City snow removal focuses on main streets, public spaces

Man Power shortages and machine failures slow progress

By Jason Stuart

Ranger-Review Staff Writer

The snow is still piled deep on a lot of Glendive’s residential streets, but neighborhood streets are likely to stay that way, according to Glendive Public Works Director Jack Rice, who said his department is doing everything they can with the budget, equipment and manpower that they have.

The city has an official snow removal policy which calls for Public Works to focus their efforts on specific arterial streets and areas around public institutions before fanning out into residential areas, Rice said. The policy also provides a specific order for which streets get plowed first.

Rice acknowledged Friday that many residents have voiced anger that their street hasn’t been plowed yet, but noted that he has to follow city policy and that his department simply doesn’t have the wherewithal to plow every street in town.

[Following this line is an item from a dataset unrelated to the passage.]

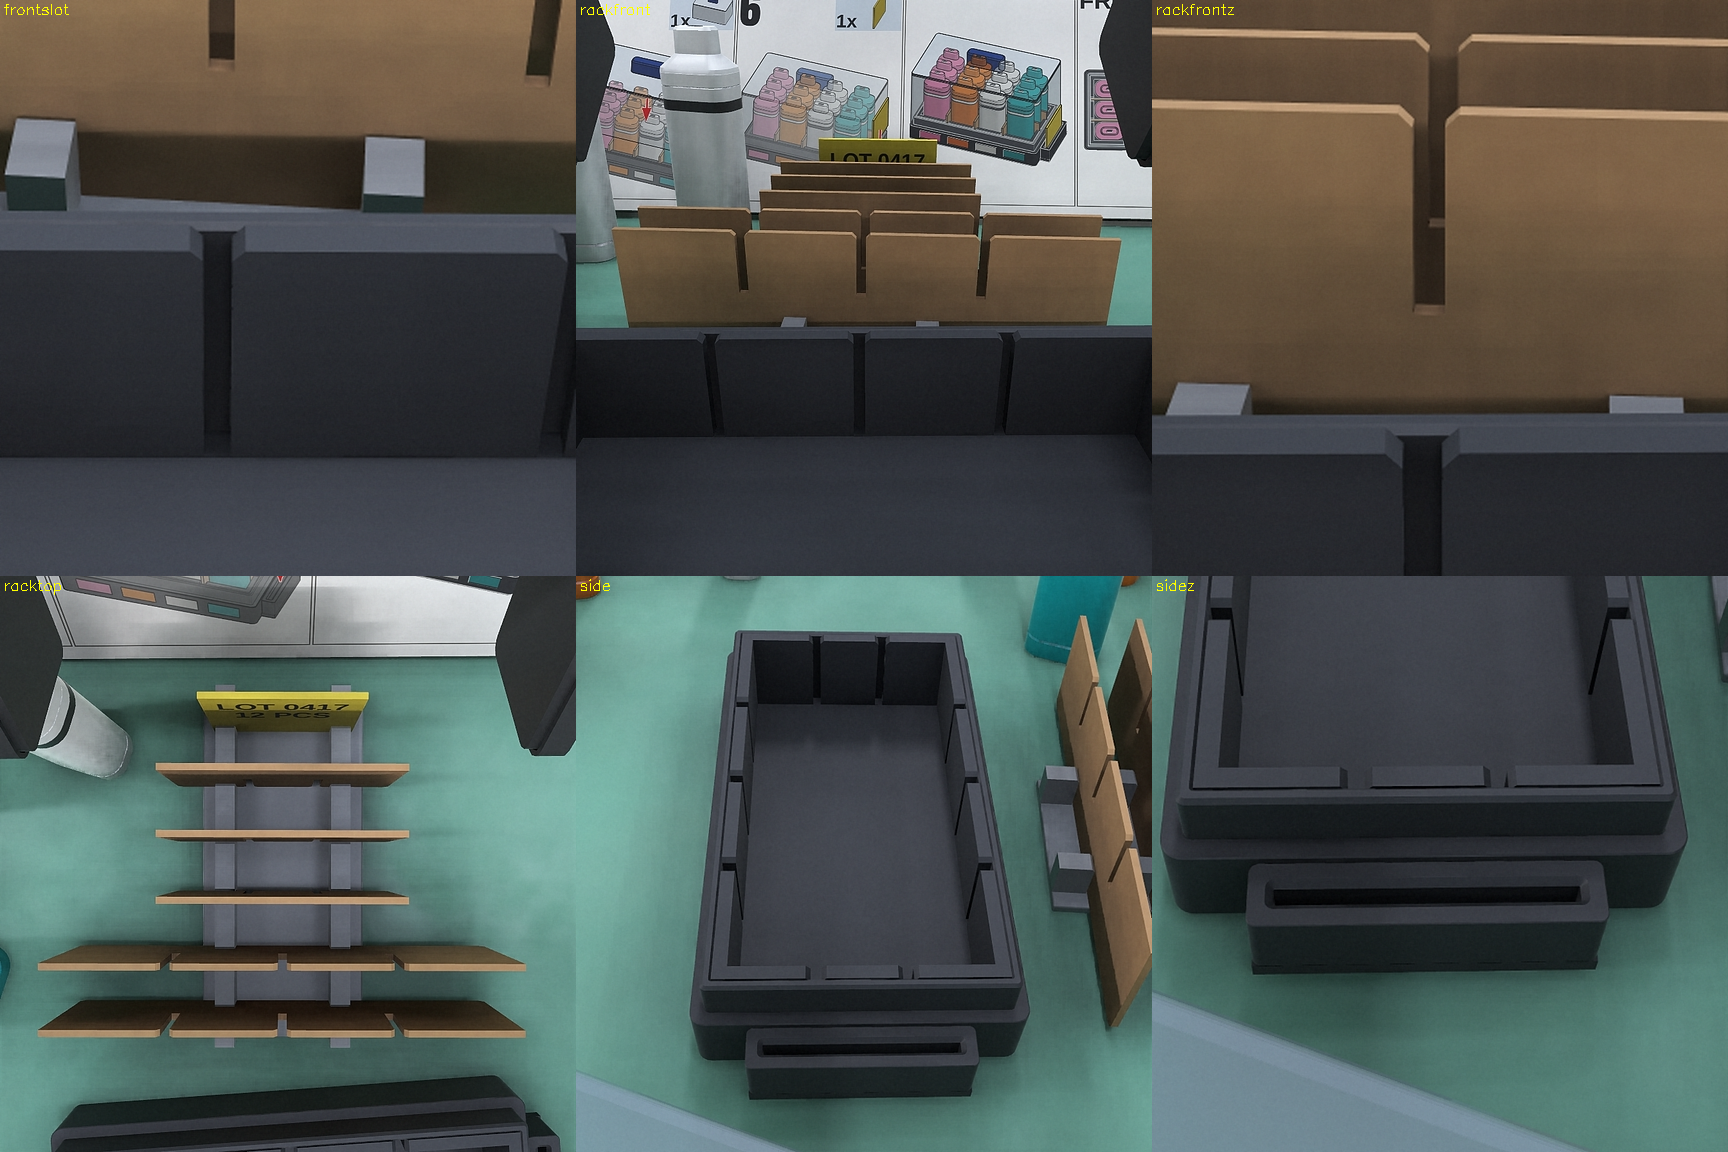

“We’re getting a lot of calls here at city hall, but we’re just following our city snow removal policy,” Rice said. “Very seldom are we going to be out on side streets picking up snow, that’s just not in the cards. We never do every street, we just don’t have the budget or the time.”

He added that if residents think Public Works crews haven’t been busy trying to clear some of the streets, they’re gravely mistaken.

“We’ve been putting 3 a.m. to 3 p.m. hours in just to try to catch up on this downtown area,” Rice said.

This week, the city’s efforts have been focused on the downtown area. Next week Rice said they will begin working the areas around the schools and Glendive Medical Center. From there, they will “just start fanning out” into residential neighborhoods to remove snow from some of the primary residential streets.

He said he would like to be further along in the snow removal effort, but the timing of the storm falling during the holidays and plain bad luck have slowed them down.

“We’d like to have more done by now, but between guys being out on vacation and equipment breakdowns, it’s slowed us up a bit,” he said.

The city’s snow machine they use to suck up the white stuff broke down on Thursday. While Rice said that hasn’t stopped the process, it’s been a major factor in slowing it down. He’s ordered parts for the machine and hopes to have it running again by next week.

All that snow is being hauled down to a piece of city property near the Dawson Community College baseball fields on South Pearson Avenue. Rice said he has not tried to keep track of the tonnage, though he noted that each of the city’s dump trucks “probably makes 20 trips a day.”

While Rice said he understands if some residents are less than pleased with the city’s snow removal policy, he reiterated that there’s only so much the city has to work with and that the possibility of being snowed in just comes with the territory of living in Montana.

“We just do what we can,” he said. “It’s bad out there, but it’s winter in Montana.”